Tuesday, November 13, 2007

Around the World Wide Web 39

1. Quite a weapon: A 747 with a huge laser in its nose. The future is here today. (HT: Ace of Spades)

2. Quite a story: A tale of internet deception and tragic consequences. (HT: Ace of Spades)

3. An account of a little known, disastrous American bombing raid during WWII in Romania that ended up with as many American casualties as 10 months of Iraq. Murphy's Law was at work on this one.

4. Captain Ed says Hillary Clinton's campaign is "getting close to a meltdown now." The campaign is falling apart because Hillary Clinton attempted to run a campaign that was dictatorial and Stalinist in spirit, if not in fact as bad as what communist dictators got away with. The candidate seems to want everything controlled and staged, including the questions she is asked. Much of the MSM would happily cooperate with Clinton in setting up a pseudo-Stalinist bubble of protection around the candidate.

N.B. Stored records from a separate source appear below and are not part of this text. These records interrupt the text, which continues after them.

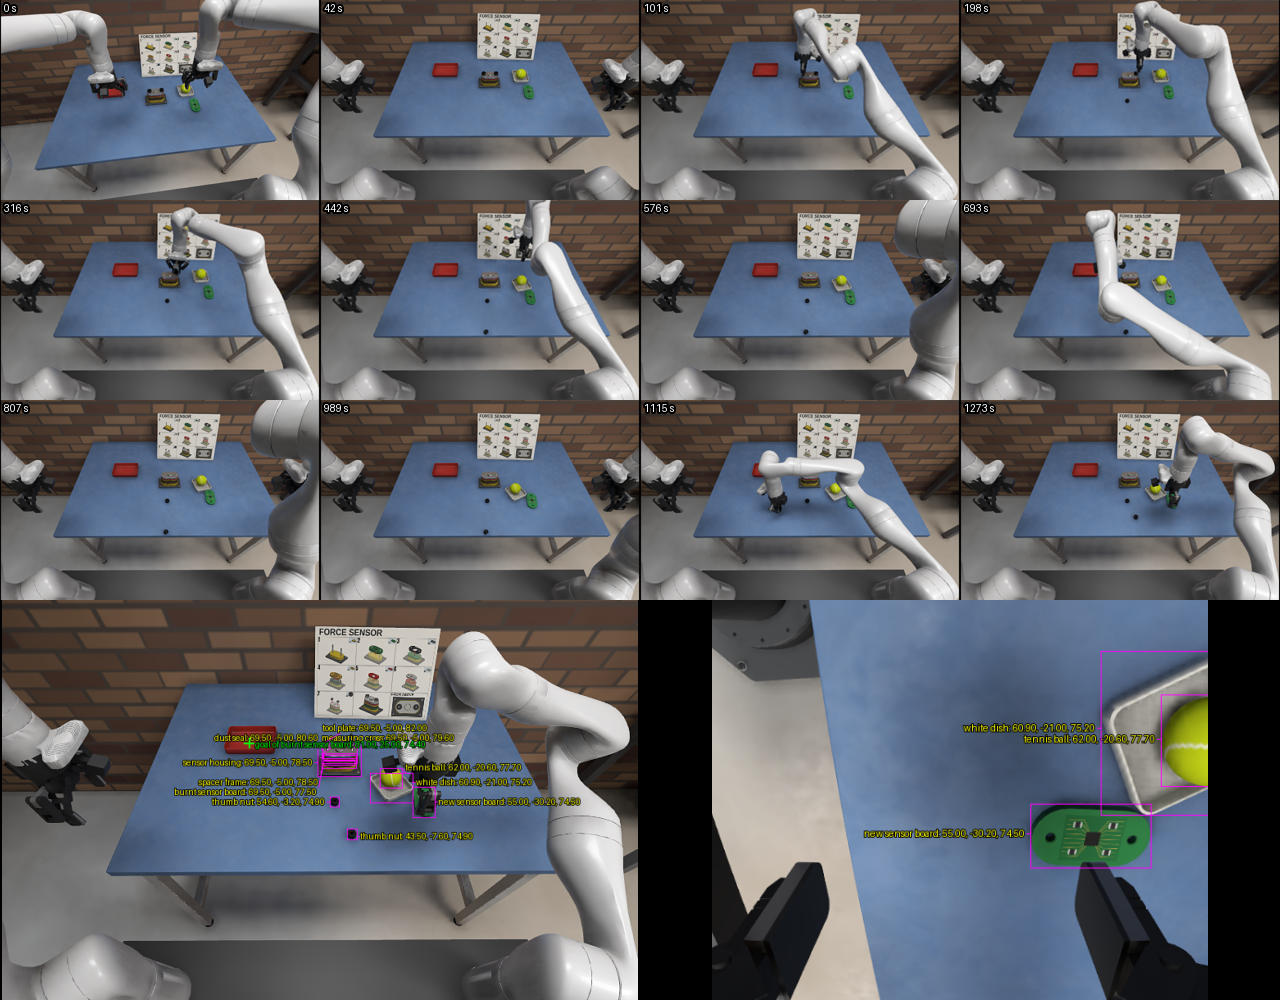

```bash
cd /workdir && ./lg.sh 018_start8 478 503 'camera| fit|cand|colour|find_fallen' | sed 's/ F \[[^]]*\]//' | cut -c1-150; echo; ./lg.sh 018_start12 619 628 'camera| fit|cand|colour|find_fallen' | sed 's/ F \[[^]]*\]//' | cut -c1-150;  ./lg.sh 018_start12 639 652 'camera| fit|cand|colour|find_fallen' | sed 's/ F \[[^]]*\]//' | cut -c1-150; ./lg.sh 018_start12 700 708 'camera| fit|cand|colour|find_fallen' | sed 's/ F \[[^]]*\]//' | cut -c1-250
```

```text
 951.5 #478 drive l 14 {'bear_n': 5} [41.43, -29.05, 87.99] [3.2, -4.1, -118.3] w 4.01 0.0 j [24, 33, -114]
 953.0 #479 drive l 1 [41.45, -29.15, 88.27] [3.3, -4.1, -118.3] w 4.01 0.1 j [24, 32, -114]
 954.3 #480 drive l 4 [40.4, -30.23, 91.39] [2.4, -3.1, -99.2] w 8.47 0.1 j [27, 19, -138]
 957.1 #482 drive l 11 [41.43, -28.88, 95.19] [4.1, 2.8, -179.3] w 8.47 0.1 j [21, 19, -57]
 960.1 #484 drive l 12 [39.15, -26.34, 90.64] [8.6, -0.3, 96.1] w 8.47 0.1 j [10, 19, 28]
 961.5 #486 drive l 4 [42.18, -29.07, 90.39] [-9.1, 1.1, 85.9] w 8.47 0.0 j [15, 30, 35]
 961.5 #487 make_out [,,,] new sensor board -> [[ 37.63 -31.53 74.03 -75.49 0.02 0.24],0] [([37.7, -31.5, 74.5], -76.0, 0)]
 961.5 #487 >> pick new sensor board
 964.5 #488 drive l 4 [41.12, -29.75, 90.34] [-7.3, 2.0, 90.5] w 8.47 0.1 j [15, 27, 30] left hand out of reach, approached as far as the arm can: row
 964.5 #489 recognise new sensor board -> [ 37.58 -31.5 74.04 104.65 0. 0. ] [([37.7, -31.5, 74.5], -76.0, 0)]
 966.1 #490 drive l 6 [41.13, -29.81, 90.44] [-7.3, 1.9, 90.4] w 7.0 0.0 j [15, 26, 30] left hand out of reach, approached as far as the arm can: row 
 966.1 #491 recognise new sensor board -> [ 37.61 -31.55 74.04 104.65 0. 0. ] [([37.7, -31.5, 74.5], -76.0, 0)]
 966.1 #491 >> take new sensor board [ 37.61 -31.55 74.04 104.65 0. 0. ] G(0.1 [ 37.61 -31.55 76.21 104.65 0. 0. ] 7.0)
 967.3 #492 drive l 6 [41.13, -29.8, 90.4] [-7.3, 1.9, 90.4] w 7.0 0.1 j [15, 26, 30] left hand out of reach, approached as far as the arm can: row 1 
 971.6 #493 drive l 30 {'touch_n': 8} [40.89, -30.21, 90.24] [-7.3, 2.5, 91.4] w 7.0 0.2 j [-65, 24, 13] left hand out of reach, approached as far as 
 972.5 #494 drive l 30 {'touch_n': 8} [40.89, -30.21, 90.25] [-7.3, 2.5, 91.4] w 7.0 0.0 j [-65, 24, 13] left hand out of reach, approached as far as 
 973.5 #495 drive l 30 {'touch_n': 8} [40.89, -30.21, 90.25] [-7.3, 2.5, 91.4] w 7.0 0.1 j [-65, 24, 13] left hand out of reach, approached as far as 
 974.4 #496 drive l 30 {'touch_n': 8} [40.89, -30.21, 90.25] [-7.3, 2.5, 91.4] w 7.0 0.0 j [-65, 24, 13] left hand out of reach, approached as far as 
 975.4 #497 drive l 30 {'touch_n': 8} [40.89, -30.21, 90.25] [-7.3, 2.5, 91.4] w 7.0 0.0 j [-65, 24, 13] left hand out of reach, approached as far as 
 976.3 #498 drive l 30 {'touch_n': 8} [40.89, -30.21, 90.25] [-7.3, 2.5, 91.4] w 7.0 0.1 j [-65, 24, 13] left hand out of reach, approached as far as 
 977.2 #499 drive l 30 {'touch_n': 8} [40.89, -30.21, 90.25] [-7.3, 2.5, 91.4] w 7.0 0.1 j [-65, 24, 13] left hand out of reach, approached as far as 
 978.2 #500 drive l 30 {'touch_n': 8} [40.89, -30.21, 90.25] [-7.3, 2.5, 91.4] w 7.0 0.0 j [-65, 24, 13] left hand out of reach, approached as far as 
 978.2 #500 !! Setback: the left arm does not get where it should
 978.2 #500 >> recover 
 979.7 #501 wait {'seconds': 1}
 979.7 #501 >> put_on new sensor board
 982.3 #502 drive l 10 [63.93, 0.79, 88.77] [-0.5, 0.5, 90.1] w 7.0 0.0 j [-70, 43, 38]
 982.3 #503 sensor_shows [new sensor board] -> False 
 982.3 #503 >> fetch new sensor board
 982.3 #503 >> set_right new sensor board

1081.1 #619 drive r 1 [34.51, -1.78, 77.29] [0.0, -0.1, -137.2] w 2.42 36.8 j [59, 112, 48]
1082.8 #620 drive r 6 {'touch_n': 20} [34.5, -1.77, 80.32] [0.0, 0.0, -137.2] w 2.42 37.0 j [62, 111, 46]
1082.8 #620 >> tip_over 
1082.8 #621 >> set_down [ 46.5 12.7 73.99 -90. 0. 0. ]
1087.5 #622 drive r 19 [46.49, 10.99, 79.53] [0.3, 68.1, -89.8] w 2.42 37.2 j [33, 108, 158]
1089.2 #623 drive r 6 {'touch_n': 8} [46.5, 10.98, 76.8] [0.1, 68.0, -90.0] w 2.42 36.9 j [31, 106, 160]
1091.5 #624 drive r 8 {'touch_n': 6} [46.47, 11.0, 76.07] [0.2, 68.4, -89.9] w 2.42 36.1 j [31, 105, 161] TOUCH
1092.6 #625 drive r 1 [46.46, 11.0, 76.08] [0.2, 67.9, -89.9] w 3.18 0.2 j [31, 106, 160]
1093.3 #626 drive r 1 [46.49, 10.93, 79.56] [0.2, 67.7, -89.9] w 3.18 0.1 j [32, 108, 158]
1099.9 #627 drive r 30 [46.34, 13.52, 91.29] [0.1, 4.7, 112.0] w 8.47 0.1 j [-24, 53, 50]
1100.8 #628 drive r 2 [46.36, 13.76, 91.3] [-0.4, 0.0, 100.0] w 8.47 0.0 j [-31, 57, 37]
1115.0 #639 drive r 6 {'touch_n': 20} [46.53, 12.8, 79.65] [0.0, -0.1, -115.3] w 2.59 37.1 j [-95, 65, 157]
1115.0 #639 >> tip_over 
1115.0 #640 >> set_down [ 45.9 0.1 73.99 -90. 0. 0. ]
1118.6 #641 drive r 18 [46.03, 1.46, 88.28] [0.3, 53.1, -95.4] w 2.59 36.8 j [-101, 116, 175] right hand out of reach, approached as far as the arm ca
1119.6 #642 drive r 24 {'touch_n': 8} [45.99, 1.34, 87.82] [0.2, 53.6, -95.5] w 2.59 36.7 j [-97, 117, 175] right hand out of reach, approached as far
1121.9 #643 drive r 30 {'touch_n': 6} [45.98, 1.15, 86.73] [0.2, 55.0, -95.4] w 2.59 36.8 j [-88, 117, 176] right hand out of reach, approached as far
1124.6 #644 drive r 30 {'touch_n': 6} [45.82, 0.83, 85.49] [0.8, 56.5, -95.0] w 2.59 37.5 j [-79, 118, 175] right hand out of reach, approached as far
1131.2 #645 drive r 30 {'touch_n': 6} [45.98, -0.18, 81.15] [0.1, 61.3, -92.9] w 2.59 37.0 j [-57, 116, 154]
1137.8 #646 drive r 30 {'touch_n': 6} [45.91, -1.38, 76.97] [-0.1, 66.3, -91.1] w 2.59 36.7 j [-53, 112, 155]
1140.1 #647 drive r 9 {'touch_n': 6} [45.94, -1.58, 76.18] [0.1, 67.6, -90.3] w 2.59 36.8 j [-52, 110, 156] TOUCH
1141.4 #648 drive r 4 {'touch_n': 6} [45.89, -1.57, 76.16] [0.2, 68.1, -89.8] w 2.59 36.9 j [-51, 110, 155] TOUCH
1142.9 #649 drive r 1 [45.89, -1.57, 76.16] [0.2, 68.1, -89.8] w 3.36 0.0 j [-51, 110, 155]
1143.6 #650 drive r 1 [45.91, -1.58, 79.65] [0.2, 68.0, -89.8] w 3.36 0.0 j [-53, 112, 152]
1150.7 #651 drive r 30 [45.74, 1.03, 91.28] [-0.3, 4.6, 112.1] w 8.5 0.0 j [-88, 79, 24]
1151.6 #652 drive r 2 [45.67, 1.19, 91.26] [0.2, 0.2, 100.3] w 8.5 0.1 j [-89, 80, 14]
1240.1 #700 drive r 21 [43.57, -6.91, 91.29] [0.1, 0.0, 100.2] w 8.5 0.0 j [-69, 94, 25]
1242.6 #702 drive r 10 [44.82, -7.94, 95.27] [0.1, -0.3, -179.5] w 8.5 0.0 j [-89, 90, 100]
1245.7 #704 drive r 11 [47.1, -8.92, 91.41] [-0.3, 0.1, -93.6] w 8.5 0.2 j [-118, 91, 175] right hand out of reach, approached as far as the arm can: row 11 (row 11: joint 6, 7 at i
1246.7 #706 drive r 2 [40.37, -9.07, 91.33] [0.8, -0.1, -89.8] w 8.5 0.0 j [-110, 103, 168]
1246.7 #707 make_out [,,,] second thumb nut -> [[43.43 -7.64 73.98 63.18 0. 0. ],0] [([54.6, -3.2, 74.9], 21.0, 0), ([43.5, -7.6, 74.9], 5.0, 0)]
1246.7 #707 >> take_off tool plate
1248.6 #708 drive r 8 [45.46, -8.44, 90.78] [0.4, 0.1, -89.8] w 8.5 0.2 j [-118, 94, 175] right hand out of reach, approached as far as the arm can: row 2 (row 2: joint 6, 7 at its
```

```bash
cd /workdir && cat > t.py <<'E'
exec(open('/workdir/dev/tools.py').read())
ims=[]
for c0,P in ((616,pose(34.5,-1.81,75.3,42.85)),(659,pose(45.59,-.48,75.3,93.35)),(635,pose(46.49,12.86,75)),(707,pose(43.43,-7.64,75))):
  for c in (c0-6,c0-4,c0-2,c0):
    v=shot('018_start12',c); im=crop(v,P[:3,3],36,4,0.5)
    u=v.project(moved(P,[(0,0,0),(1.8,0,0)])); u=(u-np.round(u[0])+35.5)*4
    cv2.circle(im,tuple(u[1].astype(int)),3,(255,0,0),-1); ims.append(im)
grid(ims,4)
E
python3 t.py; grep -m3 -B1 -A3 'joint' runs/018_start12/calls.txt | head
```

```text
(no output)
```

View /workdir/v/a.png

After all, who are they protecting her from? Corporate America and the Vast Right-Wing Conspiracy. So they're justified, right?

If I was wrong in a previous post and Hillary Clinton does not get the nomination, despite having a lot of money and inheriting her husband's organization and party contacts throughout the land, it will be because the Democrats show remarkable good judgment and nominate someone else. That would be the worst thing that could happen in Republican eyes; to them Clinton's meltdown is coming nine months too early. The other candidates would be much harder to beat.

5. Senator McCain answers the question of how he would beat Hillary Clinton in this brief video. Actually, he says nothing, but the way he is relaxed and laughs shows why he would demolish Clinton. I don't like McCain at all, but I will admit the obvious, that he has more charisma than Clinton. He is Clinton's opposite, in that he comes off as a real, honest human being. In China they can set Mao on a pedestal as if he were a god, but that doesn't work in America -- at least, not yet. A candidate has to react to unstaged questions as McCain did, and as Clinton seems incapable of.

6. Where are the right-wing playwrights?

'Very simply put,' he says, 'after the Second World War the avant garde became the establishment. That meant that no one was poking fun at the establishment any more because they approved of it.'

So is it a conspiracy? 'Absolutely not. I don't want to give the impression that there's some plot going on. It's just become impossible not to be a socialist within the artistic community these days.'

See also The Playgoer and Parabasis.

5 comments:

Anonymous said...

The Parabsis piece is interesting. He asks what right-wing theater would look like and comes up with this:

"And so Conservative Political Theatre should, for example, be an overt critique of the virtues of multiculturalism, and argue for a return to previous notions of the cultural dominance of whites."

Once again we come up against the false alternative of Leftist multiculturalism and Rightist theocracy and racism. Most on the Left cant even consider a critique of leftism that isn't racist or theocratic. They think that the only opposition that they face is from the cultural / religious conservatives. I can understand that they don't see Ayn Rand and Objectivism as an alternative as Rand's ideas are still so new. But what about the legacy of Classical Liberalism? The legacy which they as Leftists stole and destroyed. I would love to see a pro-individualist, pro-reason, pro-capitalist Romantic artistic revolution. But at best estimates I think we are two or three generations away from that which doesn't exactly do me much good.

John Kim

Anonymous said...

Without even glancing at the Romanian air-raid item, I say it's gotta be Ploesti.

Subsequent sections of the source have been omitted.